De Parado is a publishing house queerin the broadest sense of the word, which he founded together with Francisco Visconti. “An Argentine publishing house dreamed of by two gays,” says Blatt. It was born as a publishing house ebooks of gay erotic literature, but it transformed along the way. It is not clear what the criteria is for choosing the publications, but the catalog still makes sense. “I don’t ask actors who they sleep with, but it turns out they’re all on the spectrum.” queer“, he says and points out, “if a heterosexual author brings us a completely heterosexual novel where there is absolutely no reference, we are not going to publish it, because we are not even going to read it.” In the end, he concludes, all gays know what falls into gay.
“The girl who remembers / the boy who went / to the center to be / the skull of his time / the mother who cannot tolerate seeing her daughter / sobbing over that parsley that is not worth a penny / and the taita, the tatita, indifferent to the suffering of his women / sitting at the bar table / undaunted / watching life go by / with no more company than a cognac / and the boys from the neighborhood / one more tormenting than the other / that must have been sensational / a time to have lived / I did not live it”.

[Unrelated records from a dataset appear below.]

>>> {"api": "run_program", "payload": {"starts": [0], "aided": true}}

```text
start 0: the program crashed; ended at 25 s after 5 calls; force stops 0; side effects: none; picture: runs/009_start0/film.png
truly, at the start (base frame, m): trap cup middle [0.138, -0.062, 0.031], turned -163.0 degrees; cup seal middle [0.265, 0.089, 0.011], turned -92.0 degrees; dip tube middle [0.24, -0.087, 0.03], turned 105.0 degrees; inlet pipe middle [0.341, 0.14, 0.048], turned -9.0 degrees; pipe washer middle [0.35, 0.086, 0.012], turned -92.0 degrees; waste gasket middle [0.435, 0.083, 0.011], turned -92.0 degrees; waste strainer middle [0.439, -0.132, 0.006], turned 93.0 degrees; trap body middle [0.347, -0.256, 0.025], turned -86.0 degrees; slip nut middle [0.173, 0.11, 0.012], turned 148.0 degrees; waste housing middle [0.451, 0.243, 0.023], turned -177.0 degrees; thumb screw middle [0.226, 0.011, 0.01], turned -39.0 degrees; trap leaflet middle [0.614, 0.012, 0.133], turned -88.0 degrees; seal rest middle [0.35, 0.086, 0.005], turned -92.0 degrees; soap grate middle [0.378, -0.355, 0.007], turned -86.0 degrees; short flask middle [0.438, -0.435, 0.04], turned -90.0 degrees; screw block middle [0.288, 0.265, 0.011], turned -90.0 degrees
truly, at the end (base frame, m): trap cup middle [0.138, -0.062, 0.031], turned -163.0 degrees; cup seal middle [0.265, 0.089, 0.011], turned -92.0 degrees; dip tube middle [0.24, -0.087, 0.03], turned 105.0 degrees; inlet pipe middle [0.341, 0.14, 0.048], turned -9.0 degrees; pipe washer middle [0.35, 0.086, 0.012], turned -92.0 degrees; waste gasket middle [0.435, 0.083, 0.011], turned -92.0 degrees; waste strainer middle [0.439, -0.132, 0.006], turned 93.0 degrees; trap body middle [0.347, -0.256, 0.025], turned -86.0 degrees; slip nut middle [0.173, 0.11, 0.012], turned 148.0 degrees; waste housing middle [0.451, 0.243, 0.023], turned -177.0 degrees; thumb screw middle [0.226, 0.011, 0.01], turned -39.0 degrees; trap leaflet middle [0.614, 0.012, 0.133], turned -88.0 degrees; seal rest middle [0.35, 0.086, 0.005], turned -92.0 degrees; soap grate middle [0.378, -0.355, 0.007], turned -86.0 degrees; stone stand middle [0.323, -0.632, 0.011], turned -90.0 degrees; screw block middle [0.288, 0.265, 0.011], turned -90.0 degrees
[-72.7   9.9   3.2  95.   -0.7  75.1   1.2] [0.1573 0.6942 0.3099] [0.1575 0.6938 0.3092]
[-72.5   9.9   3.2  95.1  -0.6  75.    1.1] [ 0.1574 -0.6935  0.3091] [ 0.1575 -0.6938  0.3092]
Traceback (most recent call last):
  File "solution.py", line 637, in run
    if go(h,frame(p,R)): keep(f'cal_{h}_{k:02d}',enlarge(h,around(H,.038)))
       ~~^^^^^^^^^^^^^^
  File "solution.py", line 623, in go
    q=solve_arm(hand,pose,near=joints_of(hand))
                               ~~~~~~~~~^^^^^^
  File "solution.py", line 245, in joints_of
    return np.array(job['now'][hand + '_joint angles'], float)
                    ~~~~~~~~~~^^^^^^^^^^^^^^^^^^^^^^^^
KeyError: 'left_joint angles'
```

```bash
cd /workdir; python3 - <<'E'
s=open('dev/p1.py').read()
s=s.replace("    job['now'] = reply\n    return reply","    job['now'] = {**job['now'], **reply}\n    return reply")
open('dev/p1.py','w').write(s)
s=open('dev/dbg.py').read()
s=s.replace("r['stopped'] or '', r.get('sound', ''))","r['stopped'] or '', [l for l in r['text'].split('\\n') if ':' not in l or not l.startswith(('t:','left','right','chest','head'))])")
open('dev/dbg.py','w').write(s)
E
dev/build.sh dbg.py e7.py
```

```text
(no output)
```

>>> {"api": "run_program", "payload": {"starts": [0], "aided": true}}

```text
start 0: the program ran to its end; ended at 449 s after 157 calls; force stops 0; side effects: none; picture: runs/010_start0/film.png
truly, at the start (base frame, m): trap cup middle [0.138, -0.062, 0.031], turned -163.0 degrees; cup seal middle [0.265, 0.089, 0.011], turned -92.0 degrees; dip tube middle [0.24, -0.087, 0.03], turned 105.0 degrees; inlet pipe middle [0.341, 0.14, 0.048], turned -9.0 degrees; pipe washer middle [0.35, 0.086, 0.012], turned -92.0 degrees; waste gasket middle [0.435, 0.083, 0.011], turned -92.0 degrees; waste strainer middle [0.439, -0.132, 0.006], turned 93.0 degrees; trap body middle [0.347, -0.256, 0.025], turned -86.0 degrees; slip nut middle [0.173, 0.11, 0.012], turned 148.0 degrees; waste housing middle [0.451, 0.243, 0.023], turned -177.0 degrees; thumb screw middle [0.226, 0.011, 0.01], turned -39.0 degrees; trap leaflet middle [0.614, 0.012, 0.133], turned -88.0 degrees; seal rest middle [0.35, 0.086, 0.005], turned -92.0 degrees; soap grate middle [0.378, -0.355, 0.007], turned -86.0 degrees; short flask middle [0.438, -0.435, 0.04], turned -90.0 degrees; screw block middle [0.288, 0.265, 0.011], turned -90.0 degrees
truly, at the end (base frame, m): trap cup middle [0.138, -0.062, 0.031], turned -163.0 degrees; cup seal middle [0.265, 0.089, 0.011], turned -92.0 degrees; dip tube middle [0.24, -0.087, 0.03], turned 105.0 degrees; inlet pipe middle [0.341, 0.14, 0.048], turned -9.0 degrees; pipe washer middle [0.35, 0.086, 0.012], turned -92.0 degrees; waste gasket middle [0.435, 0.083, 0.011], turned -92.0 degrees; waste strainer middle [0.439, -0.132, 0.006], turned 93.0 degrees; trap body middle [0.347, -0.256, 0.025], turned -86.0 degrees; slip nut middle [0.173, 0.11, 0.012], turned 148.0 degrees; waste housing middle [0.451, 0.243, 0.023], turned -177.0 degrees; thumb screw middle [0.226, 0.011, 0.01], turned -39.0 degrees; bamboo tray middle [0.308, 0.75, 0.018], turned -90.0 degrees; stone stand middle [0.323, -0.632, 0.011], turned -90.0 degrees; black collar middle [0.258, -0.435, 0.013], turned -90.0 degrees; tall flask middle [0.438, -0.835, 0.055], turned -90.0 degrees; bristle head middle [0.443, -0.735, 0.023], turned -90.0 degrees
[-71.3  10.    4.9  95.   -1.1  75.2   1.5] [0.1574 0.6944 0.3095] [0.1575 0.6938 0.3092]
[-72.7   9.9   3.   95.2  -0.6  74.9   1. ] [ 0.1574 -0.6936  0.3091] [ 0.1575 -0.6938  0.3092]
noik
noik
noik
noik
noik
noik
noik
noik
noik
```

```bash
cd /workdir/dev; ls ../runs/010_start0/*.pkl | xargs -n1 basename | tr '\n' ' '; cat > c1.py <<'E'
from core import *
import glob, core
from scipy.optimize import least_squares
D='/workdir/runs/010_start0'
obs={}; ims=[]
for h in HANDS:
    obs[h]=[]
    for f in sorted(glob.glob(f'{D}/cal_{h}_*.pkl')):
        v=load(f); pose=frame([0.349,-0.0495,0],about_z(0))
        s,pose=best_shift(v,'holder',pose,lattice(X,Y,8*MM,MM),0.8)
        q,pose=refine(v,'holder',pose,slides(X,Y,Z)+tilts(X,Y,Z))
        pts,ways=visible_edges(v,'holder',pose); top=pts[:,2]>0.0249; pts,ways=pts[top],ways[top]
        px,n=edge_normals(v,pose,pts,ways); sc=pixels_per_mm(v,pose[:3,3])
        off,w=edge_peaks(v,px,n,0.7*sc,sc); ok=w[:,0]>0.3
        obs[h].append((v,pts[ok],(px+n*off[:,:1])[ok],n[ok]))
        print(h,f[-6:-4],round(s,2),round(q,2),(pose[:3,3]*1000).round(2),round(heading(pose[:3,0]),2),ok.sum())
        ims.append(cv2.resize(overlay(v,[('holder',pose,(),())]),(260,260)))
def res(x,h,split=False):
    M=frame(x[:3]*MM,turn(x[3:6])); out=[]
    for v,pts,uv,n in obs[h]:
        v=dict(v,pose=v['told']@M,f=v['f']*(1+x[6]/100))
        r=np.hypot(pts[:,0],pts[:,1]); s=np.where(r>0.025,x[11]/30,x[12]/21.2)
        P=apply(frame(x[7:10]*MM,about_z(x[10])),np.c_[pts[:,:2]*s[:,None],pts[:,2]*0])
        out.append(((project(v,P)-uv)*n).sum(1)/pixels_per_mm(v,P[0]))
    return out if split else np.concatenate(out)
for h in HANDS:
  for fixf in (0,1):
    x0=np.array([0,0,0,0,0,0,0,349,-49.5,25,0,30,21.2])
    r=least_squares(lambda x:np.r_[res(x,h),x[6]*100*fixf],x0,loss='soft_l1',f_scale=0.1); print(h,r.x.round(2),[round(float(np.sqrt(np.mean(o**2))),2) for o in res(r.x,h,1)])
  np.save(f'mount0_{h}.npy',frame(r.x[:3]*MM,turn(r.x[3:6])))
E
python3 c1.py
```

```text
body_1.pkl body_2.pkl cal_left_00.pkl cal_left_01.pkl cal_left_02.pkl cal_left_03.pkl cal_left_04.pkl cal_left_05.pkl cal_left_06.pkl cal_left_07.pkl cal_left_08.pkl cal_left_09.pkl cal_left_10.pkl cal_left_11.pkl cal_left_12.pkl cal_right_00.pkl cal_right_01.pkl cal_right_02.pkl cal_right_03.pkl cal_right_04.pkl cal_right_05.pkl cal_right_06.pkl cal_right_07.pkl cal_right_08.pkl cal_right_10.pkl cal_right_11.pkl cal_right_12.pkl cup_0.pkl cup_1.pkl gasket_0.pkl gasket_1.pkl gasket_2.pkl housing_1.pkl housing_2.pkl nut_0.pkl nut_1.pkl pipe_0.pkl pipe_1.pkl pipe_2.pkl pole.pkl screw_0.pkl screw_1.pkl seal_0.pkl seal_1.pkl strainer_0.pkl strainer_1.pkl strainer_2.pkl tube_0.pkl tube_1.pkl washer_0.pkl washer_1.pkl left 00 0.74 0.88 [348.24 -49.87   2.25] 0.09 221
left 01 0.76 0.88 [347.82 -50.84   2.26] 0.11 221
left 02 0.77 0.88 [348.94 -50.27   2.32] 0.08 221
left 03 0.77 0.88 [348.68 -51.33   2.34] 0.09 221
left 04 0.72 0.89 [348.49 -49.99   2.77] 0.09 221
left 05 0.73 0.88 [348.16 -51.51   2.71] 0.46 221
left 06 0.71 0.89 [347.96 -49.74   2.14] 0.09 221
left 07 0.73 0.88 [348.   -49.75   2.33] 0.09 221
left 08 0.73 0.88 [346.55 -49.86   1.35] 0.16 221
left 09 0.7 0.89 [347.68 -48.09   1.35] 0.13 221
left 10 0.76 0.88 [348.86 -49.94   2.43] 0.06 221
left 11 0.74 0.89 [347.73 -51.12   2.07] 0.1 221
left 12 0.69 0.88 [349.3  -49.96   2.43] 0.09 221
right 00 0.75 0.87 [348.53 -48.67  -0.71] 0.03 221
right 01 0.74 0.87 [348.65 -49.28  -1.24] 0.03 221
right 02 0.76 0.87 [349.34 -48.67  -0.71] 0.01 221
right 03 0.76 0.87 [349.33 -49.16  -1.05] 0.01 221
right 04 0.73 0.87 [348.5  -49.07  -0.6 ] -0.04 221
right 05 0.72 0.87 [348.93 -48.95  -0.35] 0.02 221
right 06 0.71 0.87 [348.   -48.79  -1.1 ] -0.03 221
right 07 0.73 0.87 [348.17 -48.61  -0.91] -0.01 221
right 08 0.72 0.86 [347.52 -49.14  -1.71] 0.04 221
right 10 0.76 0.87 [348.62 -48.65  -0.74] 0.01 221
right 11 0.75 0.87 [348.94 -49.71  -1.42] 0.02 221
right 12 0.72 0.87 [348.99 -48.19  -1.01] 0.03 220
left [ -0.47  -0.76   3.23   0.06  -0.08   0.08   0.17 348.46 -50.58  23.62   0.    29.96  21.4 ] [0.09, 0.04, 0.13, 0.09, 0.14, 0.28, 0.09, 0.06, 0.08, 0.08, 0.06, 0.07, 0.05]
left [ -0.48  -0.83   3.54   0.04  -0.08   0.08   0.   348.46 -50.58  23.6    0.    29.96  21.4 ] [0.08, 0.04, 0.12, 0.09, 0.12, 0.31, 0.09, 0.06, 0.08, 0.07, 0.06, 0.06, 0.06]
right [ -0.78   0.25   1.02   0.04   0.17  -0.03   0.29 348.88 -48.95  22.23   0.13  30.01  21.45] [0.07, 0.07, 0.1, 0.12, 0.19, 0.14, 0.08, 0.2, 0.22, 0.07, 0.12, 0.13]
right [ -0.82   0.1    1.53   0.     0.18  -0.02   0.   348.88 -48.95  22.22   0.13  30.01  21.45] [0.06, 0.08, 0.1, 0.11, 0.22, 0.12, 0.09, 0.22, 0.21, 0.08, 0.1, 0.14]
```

Blatt does not seek to simplify poetry, nor make it more accessible or popular. “Recently someone told me about one of my poems ‘I like your little poems’, and I liked that definition.” It is not a contrast to other more complex, difficult or bombastic poetry, he clarifies: “it is the poetry that I was able to write, the one that came out of me, and that does not make it better or worse than any other.” Blatt’s writing is the product of an era, of a place at the end of the world, bathed in the interests and readings of an author who inhabits a mass of language from which he rescues the words for his poems. “I am interested in enriching my poetry with the Spanish language. All the available words, all the combinations, all the images that the Spanish language offers me and that life offers me.”
Poetry is not kidnapped by a privileged group, he believes, but rather it is everywhere: in the lyrics of songs, in graffiti, in the phrases of a group of friends, in popular chants and in the banners and flags of a protest. “Poetry is nothing more than an experience with language.” He has no writing routine. The poems flow out of him. He writes the first verse on his computer, and the second, and the third, and the magic appears.